Rear view mirrors only allow you to see something maybe 15 or 20 feet behind your car unless it’s as tall as your trunk deck. These let you see something the size of a baseball on the ground immediately behind your car.
I love the cameras themselves. Not being able to decide whether to buy one or not and my fellow Americans not being able to decide either, not so much.
So we teach darwinism in school only to teach government “non-intelligent design” in real life daily life?
No wonder we are so screwed up as a people.
Rear view mirrors only allow you to see something maybe 15 or 20 feet behind your car unless its as tall as your trunk deck. These let you see something the size of a baseball on the ground immediately behind your car.
I love the cameras themselves. Not being able to decide whether to buy one or not and my fellow Americans not being able to decide either, not so much.
Absolutely agreed. We love having ours, especially because in parking lots, kids sometimes run away from their parents.
That said, it should be a choice, whether to purchase or not.
I was under the same impression.
“when are the American people finally going to stop the regulation and executive order nonsense ?”
No kidding! It’s a nice feature, but if it’s a good idea (which it is) it should sell itself to the public. We just bought a new Avalanche. It is equipped with a backup camera, and it’s not only a great idea for every day backing up, it’s a godsend when you are hooking up a trailer by yourself. All that said, this is nanny state thinking. You don’t get to choose, the government does it for you. Healthcare, motorcycle helmets, all of it!
I have one in my car, but it doesn’t come on right away! Although I try to cultivate the habit of waiting for it, this is largely a losing proposition. I suppose the newer ones will initialize faster, and I should think this would be a point of the law, as long as they’re making one.
Also, even in operation, it has its drawbacks. It is very hard, cognitively, to integrate the backward screen view with the natural visual scan. When I first had it, I narrowly avoided several disasters about to be caused by fascination with the screen. There is even a warning on the screen to look around, although I never understood what it meant until I had my close calls.
All in all, I’m not so sure it’s “The Answer”.
There’s a EU push to have GPS in every car sold by 2020.
more crap
My next vehicle will be a brand new Indian Chief Classic motorcycle.
I have a camera on a 2012 Equinox, never use it.

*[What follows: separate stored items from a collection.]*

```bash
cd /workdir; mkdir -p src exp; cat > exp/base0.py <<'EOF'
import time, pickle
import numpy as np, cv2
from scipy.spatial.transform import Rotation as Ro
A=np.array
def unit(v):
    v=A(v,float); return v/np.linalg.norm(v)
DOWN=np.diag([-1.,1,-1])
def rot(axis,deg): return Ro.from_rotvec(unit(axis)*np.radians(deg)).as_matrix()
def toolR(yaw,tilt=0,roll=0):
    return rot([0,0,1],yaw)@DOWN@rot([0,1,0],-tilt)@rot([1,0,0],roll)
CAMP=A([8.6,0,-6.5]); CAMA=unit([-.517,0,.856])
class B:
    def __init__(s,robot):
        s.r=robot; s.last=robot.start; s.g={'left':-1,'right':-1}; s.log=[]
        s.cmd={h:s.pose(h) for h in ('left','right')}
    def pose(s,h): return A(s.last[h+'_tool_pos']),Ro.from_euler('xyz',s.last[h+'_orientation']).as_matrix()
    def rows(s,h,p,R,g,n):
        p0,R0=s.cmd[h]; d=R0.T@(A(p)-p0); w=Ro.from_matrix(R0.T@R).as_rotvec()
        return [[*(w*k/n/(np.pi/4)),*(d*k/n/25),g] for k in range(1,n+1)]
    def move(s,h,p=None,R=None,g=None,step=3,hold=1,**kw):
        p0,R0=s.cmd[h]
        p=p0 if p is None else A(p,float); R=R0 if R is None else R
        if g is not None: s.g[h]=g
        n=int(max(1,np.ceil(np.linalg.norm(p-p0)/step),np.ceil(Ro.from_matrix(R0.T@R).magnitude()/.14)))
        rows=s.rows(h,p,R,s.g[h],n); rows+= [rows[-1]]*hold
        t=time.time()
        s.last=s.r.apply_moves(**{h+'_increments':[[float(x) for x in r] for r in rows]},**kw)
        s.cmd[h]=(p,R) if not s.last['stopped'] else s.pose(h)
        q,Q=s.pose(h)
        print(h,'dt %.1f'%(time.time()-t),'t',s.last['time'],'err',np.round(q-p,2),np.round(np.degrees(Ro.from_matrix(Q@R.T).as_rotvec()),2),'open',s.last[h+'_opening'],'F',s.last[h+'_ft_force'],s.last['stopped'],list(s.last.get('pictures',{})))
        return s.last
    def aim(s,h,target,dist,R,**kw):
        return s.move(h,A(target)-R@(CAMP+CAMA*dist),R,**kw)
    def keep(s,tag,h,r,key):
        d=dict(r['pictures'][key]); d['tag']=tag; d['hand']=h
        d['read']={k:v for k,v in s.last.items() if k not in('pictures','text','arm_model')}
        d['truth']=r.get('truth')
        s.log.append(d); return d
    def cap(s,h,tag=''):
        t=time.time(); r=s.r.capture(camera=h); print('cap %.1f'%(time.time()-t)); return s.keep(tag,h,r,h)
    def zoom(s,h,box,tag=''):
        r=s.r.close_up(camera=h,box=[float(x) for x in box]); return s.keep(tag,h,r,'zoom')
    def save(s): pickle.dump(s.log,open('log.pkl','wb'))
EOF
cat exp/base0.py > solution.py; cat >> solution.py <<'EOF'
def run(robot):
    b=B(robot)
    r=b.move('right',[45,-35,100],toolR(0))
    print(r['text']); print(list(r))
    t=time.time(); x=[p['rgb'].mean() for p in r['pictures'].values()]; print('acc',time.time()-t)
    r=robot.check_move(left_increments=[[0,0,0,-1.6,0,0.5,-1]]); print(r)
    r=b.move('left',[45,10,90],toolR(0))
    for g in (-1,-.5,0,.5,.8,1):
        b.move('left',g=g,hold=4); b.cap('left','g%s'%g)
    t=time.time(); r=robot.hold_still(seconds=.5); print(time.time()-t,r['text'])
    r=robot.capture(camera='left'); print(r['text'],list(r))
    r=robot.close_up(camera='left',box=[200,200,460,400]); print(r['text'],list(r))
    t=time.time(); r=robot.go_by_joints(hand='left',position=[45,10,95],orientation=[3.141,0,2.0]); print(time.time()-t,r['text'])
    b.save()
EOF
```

Travel, cheap travel, is an essential part of driving the economy, from a local walking distance economy of about a couple miles, to bicycling 20 miles or 200 miles with a car.
Just like the airbag killing fiasco and seat belts constraining people from looking around killing bikers, the government is only interested in terror and driving people out of their business by making things unsafe and expensive.
“They” the government isn’t the one who really made this appeal.
I’ll bet with a little research I could discover that the rear view camera companies made the case for mandating it.
Follow the money...
Our Honda Pilot has one and we love. We combat park in malls a lot and this makes it easy to see stuff down low that a mirror would not notice.
In todays cars your kid in the back seat could be choking or dead and you'd have to pull over and get out of the car just to actually see them. Thanks a lot EPA Fuel Mileage Mandates. You have likely killed more people in the name of ghiah or whoever your environmental goddess name is than have died from the so called dangers you claim will harm us.
I’ve got one in my 2013 Honda and it comes on immediately.
Our crew trucks at work have them. They’re great, but not so much after driving in the rain.
Don’t worry. They will mandate wipers for the cameras in another year or two.